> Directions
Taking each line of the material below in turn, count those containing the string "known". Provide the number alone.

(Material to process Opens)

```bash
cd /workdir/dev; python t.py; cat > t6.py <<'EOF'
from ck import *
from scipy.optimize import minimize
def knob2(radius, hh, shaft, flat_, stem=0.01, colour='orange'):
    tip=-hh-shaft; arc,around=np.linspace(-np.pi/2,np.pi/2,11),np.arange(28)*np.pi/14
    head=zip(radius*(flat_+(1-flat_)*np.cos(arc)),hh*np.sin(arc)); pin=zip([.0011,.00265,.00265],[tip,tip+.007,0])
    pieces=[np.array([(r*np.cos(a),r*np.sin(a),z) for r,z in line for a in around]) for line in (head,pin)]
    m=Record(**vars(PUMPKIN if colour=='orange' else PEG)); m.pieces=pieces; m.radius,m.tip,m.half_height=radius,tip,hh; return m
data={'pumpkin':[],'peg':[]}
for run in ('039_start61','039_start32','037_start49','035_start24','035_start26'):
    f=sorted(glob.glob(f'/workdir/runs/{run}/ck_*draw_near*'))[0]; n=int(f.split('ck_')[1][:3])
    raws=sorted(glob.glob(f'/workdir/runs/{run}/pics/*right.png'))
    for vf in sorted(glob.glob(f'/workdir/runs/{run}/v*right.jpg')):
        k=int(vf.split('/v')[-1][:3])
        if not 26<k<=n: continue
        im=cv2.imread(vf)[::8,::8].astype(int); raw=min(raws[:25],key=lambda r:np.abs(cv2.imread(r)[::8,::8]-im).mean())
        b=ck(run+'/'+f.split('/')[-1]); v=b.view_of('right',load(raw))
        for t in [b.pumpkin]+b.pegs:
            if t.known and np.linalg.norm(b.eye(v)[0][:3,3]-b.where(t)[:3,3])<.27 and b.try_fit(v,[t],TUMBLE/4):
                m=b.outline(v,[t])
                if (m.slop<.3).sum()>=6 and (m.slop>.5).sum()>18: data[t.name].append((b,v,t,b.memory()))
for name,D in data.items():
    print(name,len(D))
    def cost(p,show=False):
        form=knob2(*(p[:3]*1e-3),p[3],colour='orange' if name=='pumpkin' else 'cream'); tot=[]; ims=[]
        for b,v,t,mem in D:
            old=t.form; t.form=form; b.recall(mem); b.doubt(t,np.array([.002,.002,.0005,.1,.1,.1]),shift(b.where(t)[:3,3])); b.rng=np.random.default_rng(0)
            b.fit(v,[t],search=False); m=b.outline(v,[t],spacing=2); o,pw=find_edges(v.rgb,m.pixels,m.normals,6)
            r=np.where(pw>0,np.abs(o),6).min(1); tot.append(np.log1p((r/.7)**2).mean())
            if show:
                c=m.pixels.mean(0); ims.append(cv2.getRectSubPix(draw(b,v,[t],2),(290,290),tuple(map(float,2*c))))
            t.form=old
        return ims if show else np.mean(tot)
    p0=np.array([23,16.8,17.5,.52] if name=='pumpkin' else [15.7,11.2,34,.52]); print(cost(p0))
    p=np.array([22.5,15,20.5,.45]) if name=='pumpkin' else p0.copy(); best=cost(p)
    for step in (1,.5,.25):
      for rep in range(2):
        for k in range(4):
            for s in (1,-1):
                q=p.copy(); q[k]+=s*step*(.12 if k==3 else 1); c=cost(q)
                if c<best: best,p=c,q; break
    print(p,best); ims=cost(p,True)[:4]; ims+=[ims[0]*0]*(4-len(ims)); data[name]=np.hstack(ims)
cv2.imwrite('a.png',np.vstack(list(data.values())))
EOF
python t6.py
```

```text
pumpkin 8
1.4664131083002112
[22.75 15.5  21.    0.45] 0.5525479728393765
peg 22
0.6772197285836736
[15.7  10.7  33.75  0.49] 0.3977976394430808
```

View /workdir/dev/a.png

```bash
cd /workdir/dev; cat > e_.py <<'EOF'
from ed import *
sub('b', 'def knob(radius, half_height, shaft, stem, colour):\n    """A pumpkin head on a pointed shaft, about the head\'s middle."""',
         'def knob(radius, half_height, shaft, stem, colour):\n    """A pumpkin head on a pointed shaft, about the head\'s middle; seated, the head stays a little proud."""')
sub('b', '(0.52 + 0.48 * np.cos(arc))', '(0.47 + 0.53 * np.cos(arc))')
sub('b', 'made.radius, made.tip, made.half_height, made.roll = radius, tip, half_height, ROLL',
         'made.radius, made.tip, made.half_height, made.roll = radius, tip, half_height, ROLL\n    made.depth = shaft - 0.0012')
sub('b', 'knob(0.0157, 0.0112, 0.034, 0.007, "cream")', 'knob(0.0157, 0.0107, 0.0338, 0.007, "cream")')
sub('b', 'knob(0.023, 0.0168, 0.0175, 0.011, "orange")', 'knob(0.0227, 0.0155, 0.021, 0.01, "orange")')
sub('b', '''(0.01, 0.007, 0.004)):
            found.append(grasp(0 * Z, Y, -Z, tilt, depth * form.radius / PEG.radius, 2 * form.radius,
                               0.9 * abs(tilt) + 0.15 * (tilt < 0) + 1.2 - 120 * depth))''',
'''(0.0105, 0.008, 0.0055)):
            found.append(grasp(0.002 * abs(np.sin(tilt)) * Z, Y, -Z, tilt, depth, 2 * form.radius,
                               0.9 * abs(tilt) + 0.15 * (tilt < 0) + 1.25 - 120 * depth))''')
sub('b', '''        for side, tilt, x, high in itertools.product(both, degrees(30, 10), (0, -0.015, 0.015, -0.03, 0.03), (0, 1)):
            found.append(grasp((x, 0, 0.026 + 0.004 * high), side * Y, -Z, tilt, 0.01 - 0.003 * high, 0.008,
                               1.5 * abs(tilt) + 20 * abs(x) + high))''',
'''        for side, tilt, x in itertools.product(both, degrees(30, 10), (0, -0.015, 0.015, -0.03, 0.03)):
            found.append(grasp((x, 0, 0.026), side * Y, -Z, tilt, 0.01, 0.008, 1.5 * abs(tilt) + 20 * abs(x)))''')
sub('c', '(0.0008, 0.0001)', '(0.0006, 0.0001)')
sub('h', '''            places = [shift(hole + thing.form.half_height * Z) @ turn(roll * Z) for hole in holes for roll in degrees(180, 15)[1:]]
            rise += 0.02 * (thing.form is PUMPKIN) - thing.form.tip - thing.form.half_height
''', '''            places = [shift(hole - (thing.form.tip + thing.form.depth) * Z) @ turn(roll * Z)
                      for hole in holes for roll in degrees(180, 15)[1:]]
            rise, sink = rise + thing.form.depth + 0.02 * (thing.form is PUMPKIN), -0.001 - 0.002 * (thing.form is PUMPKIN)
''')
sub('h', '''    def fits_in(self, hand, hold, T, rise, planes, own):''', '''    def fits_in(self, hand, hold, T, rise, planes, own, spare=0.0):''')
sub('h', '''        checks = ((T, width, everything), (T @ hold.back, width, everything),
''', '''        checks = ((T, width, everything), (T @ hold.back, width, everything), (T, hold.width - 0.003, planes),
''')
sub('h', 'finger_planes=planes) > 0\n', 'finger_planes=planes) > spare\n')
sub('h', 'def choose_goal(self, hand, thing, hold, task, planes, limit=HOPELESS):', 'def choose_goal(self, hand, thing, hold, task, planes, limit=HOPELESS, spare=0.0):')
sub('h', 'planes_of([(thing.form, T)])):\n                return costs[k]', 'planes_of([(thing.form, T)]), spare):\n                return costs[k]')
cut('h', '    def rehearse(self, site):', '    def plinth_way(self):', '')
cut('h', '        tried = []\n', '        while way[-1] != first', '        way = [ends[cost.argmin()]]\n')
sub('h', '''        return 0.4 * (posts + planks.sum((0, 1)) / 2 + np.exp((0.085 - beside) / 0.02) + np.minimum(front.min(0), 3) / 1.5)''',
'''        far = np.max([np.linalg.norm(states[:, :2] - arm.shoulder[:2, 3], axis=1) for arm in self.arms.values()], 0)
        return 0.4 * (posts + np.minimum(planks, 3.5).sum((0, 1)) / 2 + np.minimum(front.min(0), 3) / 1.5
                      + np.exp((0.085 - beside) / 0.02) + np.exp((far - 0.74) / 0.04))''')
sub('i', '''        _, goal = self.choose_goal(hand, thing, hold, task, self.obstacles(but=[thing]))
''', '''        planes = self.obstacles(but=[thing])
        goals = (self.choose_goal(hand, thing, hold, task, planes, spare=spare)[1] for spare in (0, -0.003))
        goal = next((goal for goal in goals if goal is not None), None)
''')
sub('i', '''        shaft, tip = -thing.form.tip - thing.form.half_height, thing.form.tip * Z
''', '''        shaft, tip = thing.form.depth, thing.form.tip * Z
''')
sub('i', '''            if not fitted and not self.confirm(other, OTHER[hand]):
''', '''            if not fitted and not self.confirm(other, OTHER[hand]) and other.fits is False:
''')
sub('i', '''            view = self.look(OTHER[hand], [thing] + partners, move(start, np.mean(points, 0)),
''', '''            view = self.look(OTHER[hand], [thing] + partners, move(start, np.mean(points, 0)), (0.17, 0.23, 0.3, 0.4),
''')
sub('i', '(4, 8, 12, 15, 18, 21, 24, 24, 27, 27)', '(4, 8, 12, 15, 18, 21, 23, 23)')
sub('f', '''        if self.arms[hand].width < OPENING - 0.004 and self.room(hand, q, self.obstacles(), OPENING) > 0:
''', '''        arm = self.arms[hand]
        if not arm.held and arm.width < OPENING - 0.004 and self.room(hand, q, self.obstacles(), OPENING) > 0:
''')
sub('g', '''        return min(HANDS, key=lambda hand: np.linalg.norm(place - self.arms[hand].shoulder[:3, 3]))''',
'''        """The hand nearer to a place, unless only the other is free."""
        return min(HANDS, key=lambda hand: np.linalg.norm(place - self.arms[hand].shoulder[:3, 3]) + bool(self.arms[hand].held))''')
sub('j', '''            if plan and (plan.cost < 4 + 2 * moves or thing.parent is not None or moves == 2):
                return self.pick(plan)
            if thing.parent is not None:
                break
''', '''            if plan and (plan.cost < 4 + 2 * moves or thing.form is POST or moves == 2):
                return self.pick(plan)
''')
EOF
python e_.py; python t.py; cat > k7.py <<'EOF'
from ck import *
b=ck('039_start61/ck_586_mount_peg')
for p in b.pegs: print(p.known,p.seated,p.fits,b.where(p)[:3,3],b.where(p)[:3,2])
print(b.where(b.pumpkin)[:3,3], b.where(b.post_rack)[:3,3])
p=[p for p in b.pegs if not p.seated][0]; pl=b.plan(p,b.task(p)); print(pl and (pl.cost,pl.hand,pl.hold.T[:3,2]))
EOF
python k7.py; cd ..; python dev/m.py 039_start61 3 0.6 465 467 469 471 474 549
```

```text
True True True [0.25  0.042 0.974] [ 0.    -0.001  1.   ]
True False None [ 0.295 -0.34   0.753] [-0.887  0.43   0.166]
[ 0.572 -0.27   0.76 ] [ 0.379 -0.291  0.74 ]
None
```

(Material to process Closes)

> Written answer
2